BACKGROUND: Replacing fossil fuel with renewable sources such as lignocellulosic biomass is currently a promising alternative for obtaining biofuel and for fighting against the consequences of climate change. However, the recalcitrant structure of lignocellulosic biomass residues constitutes a major limitation for its widespread use in industry. The efficient hydrolysis of lignocellulosic materials requires the complementary action of multiple enzymes including xylanases and ß-xylosidases, which are responsible for cleaving exo- and endoxylan linkages, that release oligocarbohydrates that can be further processed by other enzymes. RESULTS: We have identified the endo-ß-1,4-xylanase Xyl2 from Fusarium oxysporum as a promising glycoside hydrolase family 11 enzyme for the industrial degradation of xylan.
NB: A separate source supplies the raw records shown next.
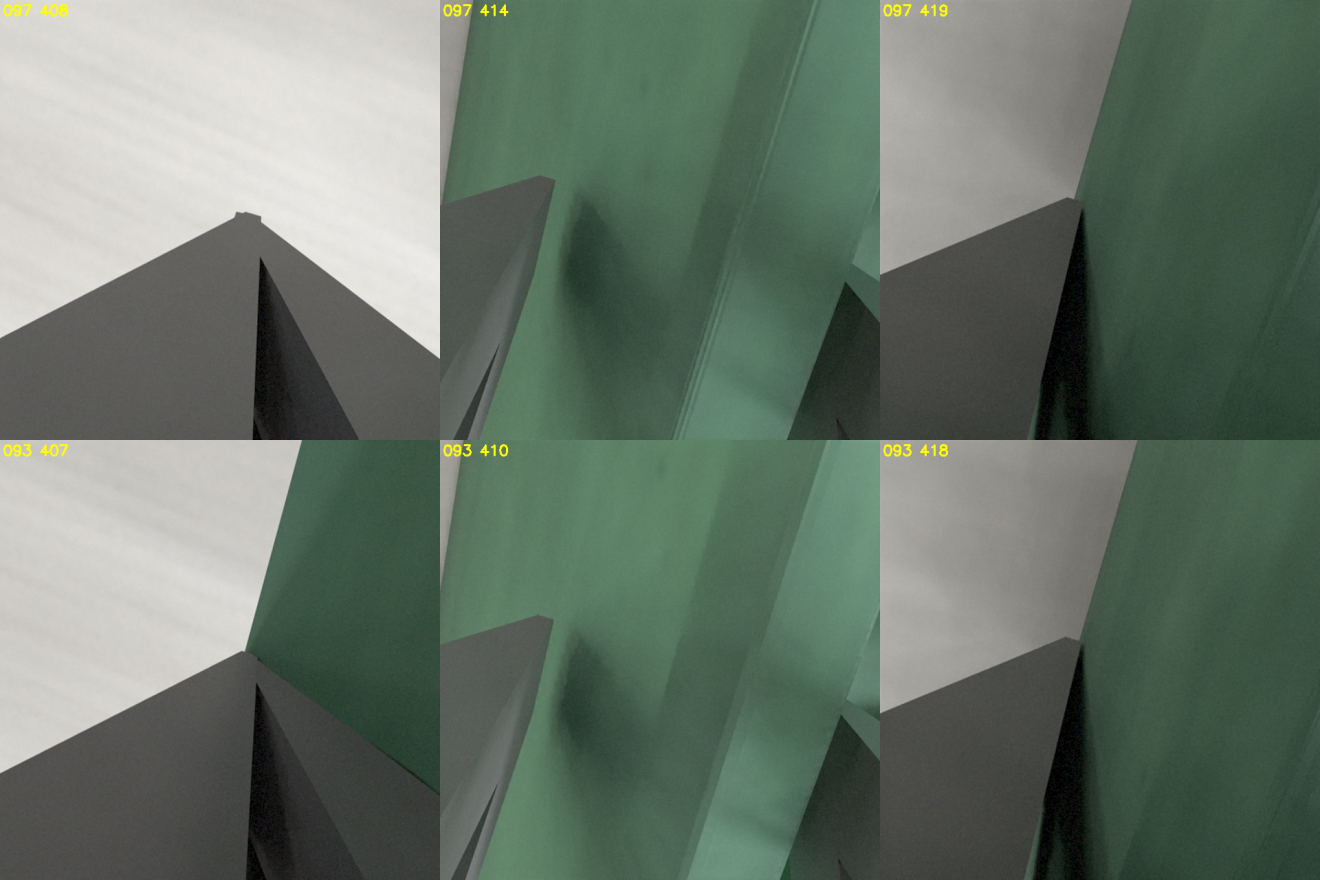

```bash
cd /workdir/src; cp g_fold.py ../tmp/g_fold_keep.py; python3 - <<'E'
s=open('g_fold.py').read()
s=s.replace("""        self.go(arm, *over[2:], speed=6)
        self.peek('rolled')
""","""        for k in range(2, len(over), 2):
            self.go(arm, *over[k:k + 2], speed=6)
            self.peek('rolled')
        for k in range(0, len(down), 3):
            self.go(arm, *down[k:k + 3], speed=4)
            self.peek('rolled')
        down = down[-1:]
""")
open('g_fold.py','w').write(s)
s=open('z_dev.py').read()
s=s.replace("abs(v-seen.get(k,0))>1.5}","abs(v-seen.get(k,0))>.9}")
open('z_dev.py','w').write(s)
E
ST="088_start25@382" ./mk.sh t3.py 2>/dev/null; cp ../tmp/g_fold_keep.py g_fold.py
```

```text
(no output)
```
To characterize Xyl2, we have cloned the synthetic optimized gene and expressed and purified recombinant Xyl2 to homogeneity, finally obtaining 10 mg pure Xyl2 per liter of culture. The crystal structure of Xyl2 at 1.56 Å resolution and the structure of a methyl-xylopyranoside Xyl2 complex at 2.84 Å resolution cast a highly detailed view of the active site of the enzyme, revealing the molecular basis for the high catalytic efficiency of Xyl2. The kinetic analysis of Xyl2 demonstrates high xylanase activity and non-negligible ß-xylosidase activity under a variety of experimental conditions including alkaline pH and elevated temperature. Immobilizing Xyl2 on a variety of solid supports enhances the enzymatic properties that render Xyl2 a promising industrial biocatalyst, which, together with the detailed structural data, may establish Xyl2 as a platform for future developments of industrially relevant xylanases. CONCLUSIONS: F. oxysporum Xyl2 is a GH11 xylanase which is highly active in free form and immobilized onto a variety of solid supports in a wide pH range. Furthermore, immobilization of Xyl2 on certain supports significantly increases its thermal stability. A mechanistic rationale for Xyl2's remarkable catalytic efficiency at alkaline pH is proposed on the basis of two crystallographic structures. Together, these properties render Xyl2 an attractive biocatalyst for the sustainable industrial degradation of xylan.